Notice that following a tax cutting President doesn’t mean one will turn in a poor performance… unless one is also a tax cutting President. In fact, tax cutting Presidents that followed other tax cutting Presidents did worse than tax cutting Presidents who followed tax hikers. Imagine that. It’s almost as if the longer tax burdens are cut, the worse the outcome.

And yes, I included Hoover in the above graph though we don’t have the data to know with certainty that his predecessor, Calvin Coolidge cut the burden since Coolidge is renown as a small government guy. But leave out Hoover, and leave out Obama’s first year, and you still aren’t left with anything other than: In fact, tax cutting Presidents that followed other tax cutting Presidents did worse than tax cutting Presidents who followed tax hikers.

Which leads to the sorriest objection I’ve heard, namely that the American public, the constantly gulled American public, has the ability to reason out the outcome of economic policies on the macroeconomy to near-perfection, at least in 4 year increments. And the way it manifests itself here is this: when the economy is about to sour, we elect tax cutters, who, in turn, manage to limit the scale of the impending disaster.

This, ahem, theory (gurgle, choke) is the efficient market hypothesis on LSD. But it has the advantage of being able to explain pretty much anything. The problem is that it does so by breaking everything down to utter nonsense. For instance, it would indicate that the recent housing bubble and economic meltdown, rather than being a surprise, was actually anticipated on some unconscious level by the American public, and selected for as being much better than the alternative. Ditto the Great Depression. So what was this worse thing that was avoided? Locusts? Famine and pestilence? Billions of furious yetis descending on us from their Himalayan stronghold?

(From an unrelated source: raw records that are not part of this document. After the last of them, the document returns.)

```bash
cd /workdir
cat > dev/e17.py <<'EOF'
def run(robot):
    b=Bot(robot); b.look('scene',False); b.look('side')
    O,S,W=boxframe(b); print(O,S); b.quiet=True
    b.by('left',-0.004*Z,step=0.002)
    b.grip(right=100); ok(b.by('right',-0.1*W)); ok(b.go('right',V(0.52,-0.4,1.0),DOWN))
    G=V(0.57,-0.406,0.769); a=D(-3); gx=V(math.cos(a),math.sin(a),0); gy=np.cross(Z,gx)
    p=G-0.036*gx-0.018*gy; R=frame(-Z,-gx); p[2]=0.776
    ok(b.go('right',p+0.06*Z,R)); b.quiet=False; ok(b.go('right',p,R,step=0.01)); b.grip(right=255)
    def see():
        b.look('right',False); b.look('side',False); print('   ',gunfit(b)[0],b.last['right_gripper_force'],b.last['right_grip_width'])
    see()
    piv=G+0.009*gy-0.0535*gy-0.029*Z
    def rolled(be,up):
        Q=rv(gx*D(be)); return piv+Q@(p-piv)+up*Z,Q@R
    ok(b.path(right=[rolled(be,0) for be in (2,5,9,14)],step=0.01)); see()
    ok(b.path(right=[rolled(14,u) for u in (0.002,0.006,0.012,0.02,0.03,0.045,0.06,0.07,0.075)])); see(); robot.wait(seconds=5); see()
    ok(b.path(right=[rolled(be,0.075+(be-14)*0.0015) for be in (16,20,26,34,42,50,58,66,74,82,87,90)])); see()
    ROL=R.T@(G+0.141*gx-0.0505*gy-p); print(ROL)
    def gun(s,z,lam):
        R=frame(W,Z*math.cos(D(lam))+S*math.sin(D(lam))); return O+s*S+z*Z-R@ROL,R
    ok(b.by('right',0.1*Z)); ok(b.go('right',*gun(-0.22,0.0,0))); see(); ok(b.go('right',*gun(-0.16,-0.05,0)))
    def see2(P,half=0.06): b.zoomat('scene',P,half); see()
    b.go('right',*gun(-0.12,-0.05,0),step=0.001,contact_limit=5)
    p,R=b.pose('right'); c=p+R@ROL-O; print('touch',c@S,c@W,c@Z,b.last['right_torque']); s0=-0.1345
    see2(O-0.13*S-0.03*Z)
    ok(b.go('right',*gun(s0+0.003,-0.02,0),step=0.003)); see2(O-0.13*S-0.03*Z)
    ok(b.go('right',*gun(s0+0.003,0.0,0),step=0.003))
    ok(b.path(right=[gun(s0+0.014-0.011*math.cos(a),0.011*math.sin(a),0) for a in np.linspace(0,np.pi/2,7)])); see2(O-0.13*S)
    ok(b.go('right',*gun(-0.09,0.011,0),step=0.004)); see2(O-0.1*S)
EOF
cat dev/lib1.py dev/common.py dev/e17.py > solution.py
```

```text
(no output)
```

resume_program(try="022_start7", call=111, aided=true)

And yet, despite the fact that this story makes a virtue out of nonsense, it still isn’t internally consistent. For instance, if the American public understood that only a series of tax cuts were going to save us from something worse than the Great Recession, then wouldn’t GW have managed to have won the popular vote in 2000 and achieved a landslide in 2004. Conversely, does the fact GW received fewer votes than Al Gore indicate that perhaps the American public did not perceive that really big threat a few years in the future? It’s easy to knock down a story that is built on nonsense.

All of which brings us back to the point of this post. Michael Kanell and I have noted that lower tax burdens are not correlated with more rapid economic growth. In fact, from 1929 to the present (and in the book, we focus on the period from 1952 to the present) administrations that have cut the tax burden have performed worse than administrations that raised the tax burden.

And I think we, together and separately, have answered every reasonable objection that has come up, and even quite a few unreasonable objections to boot. And we’ve done so in a consistent and open manner. In our book and in my posts, we’ve been open and clear about our methods and data sources, and we’ve made an effort to treat the data as consistently and systematically as we were able. At some point, the burden of proof should no longer lie with us, but rather on those who cling to a story that simply is not consistent with the data we have observed in the U.S. over the past few decades. Frankly, I think we’re well past that point.